You really can’t predict the Big Ten. No idea what direction this tournament will go in. Minnesota has managed to fly under the radar, with just three losses since early January. Michigan’s best players have been among the country’s best players in the second half, with Rutger McGroarty, Gavin Brindley and Seamus Casey on a tear since returning from World Juniors. Michigan State has been the conference’s best team wire to wire. Ohio State, which shocked Wisconsin last weekend, has all the look of a Cinderella. You’re on your own handicapping this one.

CCHA comes down to Michigan Tech and Bemidji State. Bemidji State is the country’s hottest team, unbeaten in 10 straight, their last loss coming on February 3rd. Michigan Tech is heating up in their own right, winning five of six to wrap up the regular season, scoring five-plus goals four times. Blake Pietila has been great in net, allowing just two goals in five games prior to his clunker on Saturday, when he allowed five goals in 15 shots in Michigan Tech’s 6-5 win over Bowling Green. Don’t be surprised if the Huskies come in and render the Beavers’ second half run meaningless.

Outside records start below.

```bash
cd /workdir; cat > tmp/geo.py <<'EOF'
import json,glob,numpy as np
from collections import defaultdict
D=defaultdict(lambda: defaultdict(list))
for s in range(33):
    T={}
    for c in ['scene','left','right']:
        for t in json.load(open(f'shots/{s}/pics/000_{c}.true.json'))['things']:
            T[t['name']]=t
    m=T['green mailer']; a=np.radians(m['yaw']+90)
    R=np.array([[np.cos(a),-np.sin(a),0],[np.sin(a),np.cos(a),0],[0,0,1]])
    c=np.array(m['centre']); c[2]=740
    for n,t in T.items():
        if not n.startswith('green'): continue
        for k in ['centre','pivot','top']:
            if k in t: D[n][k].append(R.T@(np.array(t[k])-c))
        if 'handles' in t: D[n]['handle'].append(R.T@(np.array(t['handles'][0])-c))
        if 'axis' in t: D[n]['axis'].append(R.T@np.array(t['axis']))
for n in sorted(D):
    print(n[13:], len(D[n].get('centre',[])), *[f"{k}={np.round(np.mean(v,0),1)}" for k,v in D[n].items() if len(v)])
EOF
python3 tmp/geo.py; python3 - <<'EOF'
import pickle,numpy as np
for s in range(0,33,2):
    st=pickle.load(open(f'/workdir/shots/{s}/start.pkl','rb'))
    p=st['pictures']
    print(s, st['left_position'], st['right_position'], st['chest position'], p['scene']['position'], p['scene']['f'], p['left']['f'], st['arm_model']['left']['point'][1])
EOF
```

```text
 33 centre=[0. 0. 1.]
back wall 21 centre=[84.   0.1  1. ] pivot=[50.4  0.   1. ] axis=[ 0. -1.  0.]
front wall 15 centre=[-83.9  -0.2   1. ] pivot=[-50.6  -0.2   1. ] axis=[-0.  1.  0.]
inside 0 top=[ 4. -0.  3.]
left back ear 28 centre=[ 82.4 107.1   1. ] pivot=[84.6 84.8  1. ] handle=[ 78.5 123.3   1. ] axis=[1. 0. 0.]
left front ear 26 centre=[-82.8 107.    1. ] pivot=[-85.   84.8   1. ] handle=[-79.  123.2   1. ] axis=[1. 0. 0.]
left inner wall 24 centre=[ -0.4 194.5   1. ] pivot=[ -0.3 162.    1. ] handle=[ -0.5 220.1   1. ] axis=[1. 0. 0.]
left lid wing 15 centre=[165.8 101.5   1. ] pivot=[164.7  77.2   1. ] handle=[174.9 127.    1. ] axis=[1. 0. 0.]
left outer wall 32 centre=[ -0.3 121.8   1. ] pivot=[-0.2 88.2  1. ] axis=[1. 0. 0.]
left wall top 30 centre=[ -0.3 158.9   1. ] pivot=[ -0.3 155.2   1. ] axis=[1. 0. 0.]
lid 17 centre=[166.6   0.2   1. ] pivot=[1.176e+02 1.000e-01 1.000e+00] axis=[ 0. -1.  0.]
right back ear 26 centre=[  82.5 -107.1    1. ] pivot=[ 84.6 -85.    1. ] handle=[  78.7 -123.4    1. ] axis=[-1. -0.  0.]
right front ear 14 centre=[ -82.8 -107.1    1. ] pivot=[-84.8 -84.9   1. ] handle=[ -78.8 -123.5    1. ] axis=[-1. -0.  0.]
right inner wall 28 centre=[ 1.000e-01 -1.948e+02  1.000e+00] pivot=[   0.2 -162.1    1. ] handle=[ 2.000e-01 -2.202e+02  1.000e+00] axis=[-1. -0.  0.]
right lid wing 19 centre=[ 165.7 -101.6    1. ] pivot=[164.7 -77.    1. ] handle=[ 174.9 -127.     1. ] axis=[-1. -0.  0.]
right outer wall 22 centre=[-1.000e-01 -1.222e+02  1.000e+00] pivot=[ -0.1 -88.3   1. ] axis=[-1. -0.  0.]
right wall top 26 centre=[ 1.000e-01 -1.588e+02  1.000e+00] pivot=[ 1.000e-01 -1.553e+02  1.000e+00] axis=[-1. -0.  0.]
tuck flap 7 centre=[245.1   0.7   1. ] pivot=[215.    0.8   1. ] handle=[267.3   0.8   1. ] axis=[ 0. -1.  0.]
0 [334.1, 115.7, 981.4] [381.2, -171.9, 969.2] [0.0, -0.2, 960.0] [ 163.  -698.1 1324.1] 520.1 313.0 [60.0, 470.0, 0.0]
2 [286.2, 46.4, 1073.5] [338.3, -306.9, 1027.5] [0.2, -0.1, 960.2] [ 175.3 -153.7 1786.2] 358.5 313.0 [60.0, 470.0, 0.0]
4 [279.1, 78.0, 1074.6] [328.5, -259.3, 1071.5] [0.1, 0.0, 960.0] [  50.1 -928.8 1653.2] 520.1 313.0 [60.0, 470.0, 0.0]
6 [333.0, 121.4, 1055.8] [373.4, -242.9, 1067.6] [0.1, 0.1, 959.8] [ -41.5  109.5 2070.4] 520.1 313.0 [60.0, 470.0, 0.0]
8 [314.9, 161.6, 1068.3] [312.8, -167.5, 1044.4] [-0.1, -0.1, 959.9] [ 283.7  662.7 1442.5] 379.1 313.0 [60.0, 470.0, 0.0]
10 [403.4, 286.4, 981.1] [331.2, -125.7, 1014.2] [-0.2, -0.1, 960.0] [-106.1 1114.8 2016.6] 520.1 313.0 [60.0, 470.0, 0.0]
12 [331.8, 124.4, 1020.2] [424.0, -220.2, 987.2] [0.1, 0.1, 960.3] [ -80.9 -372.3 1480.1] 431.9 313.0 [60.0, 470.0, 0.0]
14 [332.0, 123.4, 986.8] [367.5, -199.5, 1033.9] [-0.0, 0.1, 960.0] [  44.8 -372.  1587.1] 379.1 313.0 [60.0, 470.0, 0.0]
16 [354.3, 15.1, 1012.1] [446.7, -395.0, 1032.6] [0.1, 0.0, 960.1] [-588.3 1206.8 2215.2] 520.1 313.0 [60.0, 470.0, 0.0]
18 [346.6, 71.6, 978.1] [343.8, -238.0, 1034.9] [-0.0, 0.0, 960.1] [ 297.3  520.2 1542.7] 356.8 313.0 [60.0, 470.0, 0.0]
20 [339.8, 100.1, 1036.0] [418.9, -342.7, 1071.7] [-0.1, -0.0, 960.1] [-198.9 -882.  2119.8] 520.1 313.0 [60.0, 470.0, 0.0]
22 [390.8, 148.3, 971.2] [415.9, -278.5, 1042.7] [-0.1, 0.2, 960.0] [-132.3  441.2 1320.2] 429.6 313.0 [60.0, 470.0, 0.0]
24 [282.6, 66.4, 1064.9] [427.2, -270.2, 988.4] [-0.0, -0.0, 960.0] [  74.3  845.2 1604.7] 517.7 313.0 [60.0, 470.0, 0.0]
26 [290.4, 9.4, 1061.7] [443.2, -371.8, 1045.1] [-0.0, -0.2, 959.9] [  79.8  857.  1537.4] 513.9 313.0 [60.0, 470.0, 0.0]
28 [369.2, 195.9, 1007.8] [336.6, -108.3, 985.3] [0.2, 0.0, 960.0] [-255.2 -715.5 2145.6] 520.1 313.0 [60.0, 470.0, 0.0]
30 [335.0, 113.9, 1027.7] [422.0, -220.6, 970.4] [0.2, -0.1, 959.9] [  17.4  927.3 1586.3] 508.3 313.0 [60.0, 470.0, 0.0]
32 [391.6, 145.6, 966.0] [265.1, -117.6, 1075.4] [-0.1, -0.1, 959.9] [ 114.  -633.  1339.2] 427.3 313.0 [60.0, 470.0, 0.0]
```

Atlantic Hockey should be RIT’s to lose, but watch out for Holy Cross. RIT is one of the better teams in the country. Led up front by Cody Laskosky and Carter Wilkie up front, Gianfranco Cassaro on the back end and Tommy Scarfone in net, the Tigers’ balance is one of the country’s best. But like Bemidji State in CCHA, they need to win the conference tournament for the season to go on. Holy Cross could crash RIT’s party. The Crusaders have lost just once in 10 games going back to mid-January and have reached 20 wins for the first time since 2012-13. Liam McLinskey paced the conference with 44 points, the highest output by an Atlantic Hockey player since 2018-19, when Blake Christensen (AIC) and Joseph Duszak (Mercyhurst) put up 47 points apiece. Third-year head coach Bill Riga is building something in Worcester.